高さは約17メートル見方によっては、4階、いや5階、いや6階ともとれる六角堂 形式のこの建物は、周壁にさざえ貝の渦を連想させる螺旋式の階段を持つことから、さざえ堂と言われております。
このさざえ堂に関しては、寛政8年に郁堂という僧が建立したものだという他には、何一つ詳しいことが分かっておりません。
さざえ堂が奇妙なのは、何も外観ばかりではございません。
そのことは入り口から階段を上ってみればすぐ分かります。
この階段は何周か堂を周りながら、やがて頂上に達するのですが、そのまま進むと 今度は、下に入り、いつの間にか出口に来てしまうのです。

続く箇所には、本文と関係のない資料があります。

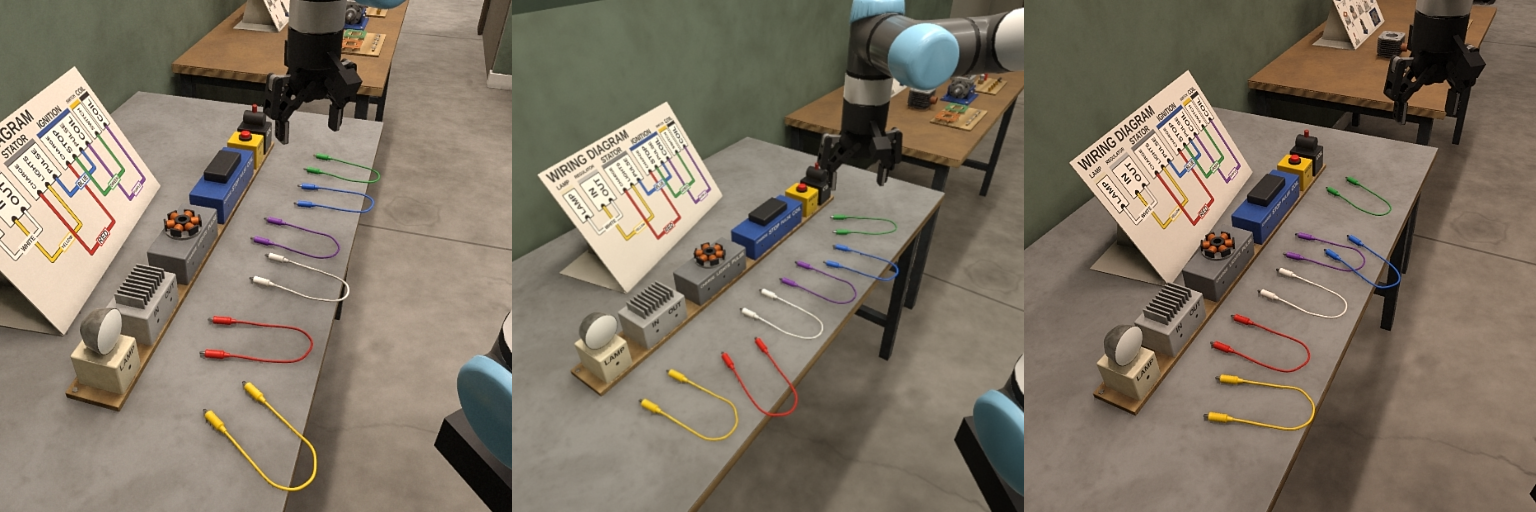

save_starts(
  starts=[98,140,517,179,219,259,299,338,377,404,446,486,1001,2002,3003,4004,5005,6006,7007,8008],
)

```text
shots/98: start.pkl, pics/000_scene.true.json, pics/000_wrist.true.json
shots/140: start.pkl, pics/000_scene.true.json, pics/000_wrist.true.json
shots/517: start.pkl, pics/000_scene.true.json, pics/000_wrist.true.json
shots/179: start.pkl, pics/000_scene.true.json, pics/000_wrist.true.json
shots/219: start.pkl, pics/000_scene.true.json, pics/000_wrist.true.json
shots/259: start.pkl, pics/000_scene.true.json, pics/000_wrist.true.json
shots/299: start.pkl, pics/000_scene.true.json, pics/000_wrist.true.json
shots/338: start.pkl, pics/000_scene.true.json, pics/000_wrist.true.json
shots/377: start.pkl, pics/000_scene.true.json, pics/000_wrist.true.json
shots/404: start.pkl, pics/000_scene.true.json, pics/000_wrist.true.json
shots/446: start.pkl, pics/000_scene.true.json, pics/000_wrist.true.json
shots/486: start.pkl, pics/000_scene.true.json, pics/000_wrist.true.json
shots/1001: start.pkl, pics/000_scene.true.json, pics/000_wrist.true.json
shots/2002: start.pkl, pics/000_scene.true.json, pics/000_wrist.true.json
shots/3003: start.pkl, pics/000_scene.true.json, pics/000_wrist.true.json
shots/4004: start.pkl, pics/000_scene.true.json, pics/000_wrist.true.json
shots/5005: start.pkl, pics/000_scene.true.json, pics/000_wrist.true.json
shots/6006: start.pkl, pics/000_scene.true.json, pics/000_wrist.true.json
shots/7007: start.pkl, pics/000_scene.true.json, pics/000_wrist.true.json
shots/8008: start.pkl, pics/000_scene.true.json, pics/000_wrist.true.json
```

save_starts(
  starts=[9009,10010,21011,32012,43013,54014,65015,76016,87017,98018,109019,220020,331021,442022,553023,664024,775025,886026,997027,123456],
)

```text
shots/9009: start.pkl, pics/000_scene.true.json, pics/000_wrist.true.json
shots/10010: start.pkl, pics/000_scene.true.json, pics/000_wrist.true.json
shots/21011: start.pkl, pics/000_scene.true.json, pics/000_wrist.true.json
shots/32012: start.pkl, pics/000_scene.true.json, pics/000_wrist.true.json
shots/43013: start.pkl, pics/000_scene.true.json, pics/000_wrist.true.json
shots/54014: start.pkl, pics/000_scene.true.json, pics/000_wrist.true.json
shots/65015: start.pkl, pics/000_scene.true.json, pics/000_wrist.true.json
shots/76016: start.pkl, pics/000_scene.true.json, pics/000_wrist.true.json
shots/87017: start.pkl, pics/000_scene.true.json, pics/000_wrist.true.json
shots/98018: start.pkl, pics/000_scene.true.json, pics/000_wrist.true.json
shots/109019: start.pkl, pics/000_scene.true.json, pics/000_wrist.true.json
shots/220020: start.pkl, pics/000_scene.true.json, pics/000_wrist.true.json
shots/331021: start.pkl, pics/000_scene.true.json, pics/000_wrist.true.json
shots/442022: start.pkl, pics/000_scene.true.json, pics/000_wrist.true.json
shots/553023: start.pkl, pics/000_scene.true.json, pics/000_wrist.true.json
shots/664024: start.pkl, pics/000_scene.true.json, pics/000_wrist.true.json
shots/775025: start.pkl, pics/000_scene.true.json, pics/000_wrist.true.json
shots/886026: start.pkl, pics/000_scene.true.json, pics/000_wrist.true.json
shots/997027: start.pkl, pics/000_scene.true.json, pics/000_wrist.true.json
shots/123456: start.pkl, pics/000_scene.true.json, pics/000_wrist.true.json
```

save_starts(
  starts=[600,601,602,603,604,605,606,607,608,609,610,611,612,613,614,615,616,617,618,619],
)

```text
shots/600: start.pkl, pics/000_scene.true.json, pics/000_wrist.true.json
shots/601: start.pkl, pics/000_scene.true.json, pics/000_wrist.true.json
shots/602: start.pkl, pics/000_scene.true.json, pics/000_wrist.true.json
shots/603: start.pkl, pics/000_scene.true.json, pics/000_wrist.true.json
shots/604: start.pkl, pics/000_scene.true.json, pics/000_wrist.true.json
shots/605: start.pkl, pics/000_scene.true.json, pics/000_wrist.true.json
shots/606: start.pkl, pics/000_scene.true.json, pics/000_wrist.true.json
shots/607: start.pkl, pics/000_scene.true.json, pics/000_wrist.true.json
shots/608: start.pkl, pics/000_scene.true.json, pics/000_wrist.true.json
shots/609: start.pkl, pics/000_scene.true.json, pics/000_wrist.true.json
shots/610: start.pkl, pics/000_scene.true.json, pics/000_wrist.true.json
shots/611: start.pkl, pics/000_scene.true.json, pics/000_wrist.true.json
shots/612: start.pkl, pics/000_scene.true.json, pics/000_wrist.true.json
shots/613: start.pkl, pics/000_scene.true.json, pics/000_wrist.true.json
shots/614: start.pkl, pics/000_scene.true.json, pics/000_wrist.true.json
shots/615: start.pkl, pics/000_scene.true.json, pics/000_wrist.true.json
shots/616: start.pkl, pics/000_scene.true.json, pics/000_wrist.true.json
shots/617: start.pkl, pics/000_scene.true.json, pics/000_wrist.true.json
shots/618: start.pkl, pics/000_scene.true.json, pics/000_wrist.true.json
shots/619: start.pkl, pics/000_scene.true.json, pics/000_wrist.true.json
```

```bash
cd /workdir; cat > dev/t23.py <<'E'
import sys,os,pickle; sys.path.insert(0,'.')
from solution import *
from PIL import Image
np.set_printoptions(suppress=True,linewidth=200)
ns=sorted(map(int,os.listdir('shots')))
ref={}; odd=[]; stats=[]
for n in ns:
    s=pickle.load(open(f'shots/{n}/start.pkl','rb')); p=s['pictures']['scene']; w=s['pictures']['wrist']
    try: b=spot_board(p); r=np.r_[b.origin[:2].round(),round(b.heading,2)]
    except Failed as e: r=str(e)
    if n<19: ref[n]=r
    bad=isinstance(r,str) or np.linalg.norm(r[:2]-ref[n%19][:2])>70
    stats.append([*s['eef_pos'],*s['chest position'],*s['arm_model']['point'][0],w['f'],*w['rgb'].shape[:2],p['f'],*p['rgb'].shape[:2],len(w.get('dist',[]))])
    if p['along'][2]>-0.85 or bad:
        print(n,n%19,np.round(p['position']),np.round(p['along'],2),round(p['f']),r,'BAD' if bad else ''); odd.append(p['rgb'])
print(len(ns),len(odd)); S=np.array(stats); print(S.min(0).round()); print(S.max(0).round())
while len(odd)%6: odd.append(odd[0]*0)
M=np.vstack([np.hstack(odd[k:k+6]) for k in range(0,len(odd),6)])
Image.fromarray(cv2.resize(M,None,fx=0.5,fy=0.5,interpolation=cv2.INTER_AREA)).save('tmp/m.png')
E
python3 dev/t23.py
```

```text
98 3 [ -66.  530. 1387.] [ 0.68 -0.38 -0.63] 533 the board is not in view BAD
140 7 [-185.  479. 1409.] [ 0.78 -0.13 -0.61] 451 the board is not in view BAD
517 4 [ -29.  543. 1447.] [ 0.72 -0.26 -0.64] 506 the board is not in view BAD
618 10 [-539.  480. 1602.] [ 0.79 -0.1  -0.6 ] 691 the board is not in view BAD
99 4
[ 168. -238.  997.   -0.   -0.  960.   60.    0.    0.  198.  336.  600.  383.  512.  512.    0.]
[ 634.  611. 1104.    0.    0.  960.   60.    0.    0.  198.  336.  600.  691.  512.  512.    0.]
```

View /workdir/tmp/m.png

これは階段が二重螺旋の構造をなしているからで、登りから下りまで、2度と同じ階段を通ることはないためです。
もちろんさっき言った入り口とか出口といった区別は、便宜的なもので、そのどちらか一方から登っても結果は一緒です。
二重階段は15世紀にイタリアのレオナルドダヴィンチが初めて考案したとされていますが、このさざえ堂は、郁堂が どこかでダヴィンチのスケッチ図を眼にして、 それをヒントにして設計したのではないかと言われております。
何ともまあ、奇妙な建物でございました。